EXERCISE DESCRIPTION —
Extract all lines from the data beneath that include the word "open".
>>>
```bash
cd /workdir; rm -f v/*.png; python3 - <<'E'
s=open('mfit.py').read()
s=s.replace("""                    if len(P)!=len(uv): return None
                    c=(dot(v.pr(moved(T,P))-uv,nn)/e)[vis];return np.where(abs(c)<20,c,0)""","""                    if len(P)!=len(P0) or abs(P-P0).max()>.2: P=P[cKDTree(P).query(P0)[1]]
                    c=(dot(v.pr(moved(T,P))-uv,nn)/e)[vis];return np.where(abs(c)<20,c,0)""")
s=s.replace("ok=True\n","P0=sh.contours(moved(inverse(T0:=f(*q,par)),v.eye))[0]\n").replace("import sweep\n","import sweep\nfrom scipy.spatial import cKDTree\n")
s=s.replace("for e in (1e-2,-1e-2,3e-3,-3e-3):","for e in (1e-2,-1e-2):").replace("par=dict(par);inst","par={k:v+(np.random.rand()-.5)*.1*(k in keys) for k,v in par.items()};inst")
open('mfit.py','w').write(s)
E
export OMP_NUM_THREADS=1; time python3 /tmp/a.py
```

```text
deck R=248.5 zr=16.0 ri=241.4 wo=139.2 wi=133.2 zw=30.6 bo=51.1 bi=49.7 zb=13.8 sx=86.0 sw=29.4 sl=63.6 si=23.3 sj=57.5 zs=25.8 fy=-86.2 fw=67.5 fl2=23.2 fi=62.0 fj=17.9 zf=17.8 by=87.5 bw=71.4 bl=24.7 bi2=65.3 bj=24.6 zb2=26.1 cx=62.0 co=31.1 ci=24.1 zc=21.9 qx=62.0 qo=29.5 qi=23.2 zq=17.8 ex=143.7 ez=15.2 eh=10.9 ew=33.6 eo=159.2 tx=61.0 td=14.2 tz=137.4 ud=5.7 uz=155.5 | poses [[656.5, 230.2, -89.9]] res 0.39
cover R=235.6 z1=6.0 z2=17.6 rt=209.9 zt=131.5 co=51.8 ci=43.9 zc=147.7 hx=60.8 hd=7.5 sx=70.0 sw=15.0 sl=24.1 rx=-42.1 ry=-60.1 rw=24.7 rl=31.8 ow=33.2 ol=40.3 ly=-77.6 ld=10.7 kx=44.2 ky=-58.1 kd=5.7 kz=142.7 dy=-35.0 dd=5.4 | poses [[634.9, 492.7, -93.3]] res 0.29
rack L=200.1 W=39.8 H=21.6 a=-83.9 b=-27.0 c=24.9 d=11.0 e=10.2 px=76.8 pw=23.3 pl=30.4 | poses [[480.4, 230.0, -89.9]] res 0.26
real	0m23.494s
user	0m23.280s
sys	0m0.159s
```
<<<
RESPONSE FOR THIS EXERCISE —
s=open('mfit.py').read()
open('mfit.py','w').write(s)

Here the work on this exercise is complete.